I turn around in the foyer to face her, just as I am about to walk out the front door. "To pay Adaliah a visit." I don't realize that my words ring true until they've slipped past my lips.
"What? Why?" She stands in front of me with a look of total confusion that morphs into an expression of total shock and surprise when I curl one arm around her shoulders and kiss her far more unapologetically, far more confidently, than I ever have before. When her lips part to emit a gasp that is silenced by my own, I waste no time in allowing my tongue to explore the inside of her mouth, remnants of sweet, sticky caramel and bitter coffee overloading my senses much like the vanilla scent that always seems to cling to her like a second skin. I have to practically force myself to break apart our kiss when she clutches fistfuls of my tee-shirt and emits a soft moan.
"Because I really do not wish to share you with her anymore," I murmur into her ear.
"Holy shit." Kelsie's voice causes Demi to jump, and I snicker as her cheeks glow pink.
"Kels, hurry up and get in the car, so we can visit Adaliah," I direct before she can begin fangirling or teasing us with sarcastic comments or interrogating us with questions. She nods, and I furrow my eyebrows when she walks in the opposite direction of our front door. Shaking my head at the antics of my younger sister, I return my attention to a still blushing Demi.
"You look a bit flustered there, popstar." I smirk.
"Oh, gee, I wonder why, especially when I totally forgot she was standing right there." She rolls her eyes when I laugh.
"You forgot?" I cup her hip with one hand and place the other on the wall, right beside her head so that I can lean in enough to be heard without worrying about Kelsie's ears. "Were some of your thoughts not PG enough to remind you of her?"

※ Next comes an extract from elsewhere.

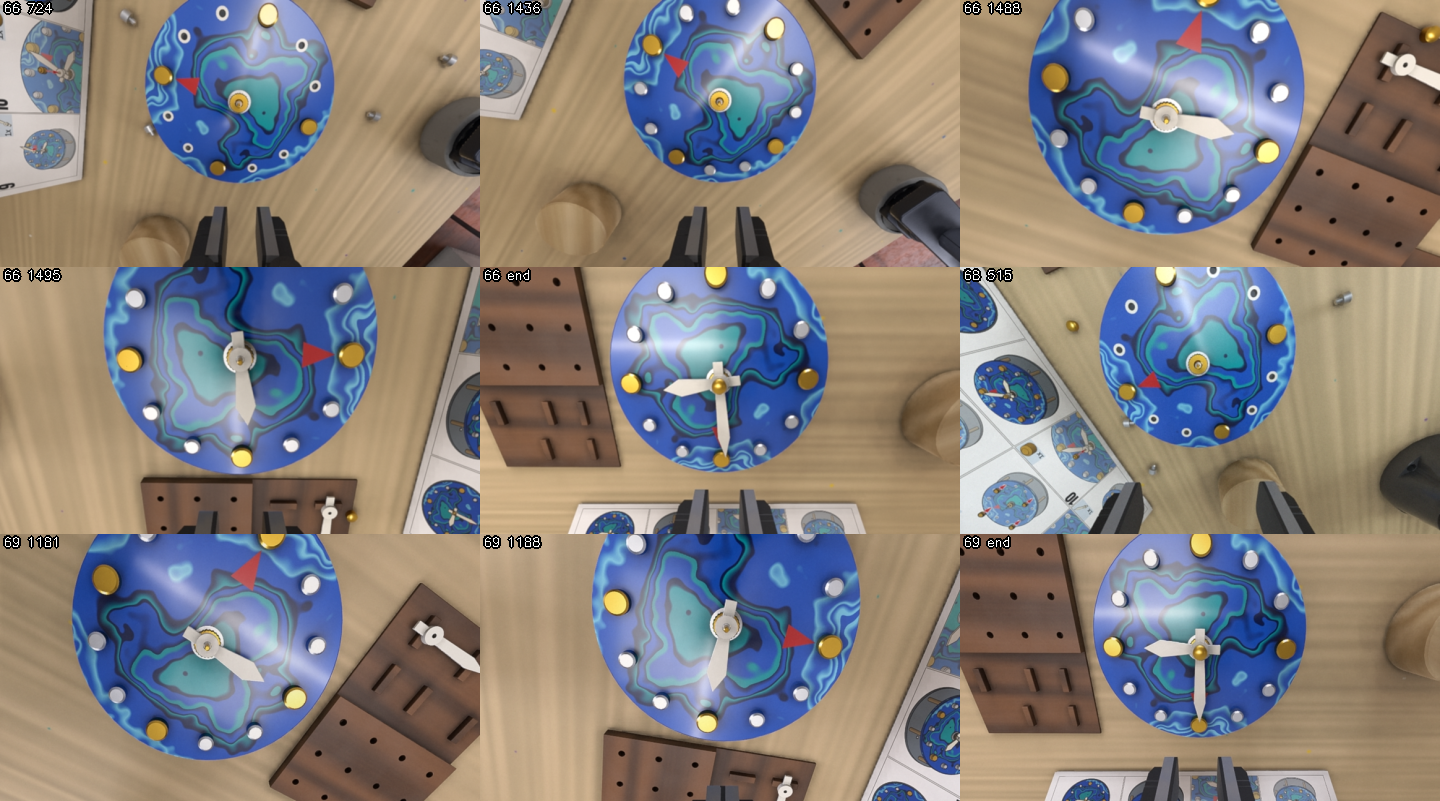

She shifts in place slightly, and I suddenly find my body pressed flushed against hers, with her eyes being the same captivating shade of deep, rich brown that I've had the pleasure of witnessing only once before. "None of my thoughts were PG just then." Her words, sounding almost like a breathless whisper, have me swallowing hard and reminding myself that we're waiting for Kelsie.
"I could really get used to this side of you."
"Oh, I bet you could." She laughs, putting distance between us as my sister's footsteps can be heard echoing down the short hallway.
"Okay, I'm ready," Kelsie announces with a grin, holding her old softball bat over her shoulder.
"Kels, what's with the bat?"
"Just in case I need it." She practically skips to the car while I share a glance with Demi.
"She's your Lovatic."
Demi smiles and rolls her eyes before her expression drops into one if concern. "Does it worry you that she bounced back so quickly after finding that letter?"
I shake my head. "She prefers to hide her emotions, bottle them up until she can't handle it anymore. Plus, it probably hasn't truly set in yet."
"Do you think you'll tell her how much time you have left?"
"No." Through the door that she left open, I watch my sister mess with the stereo in my car. "I don't think so."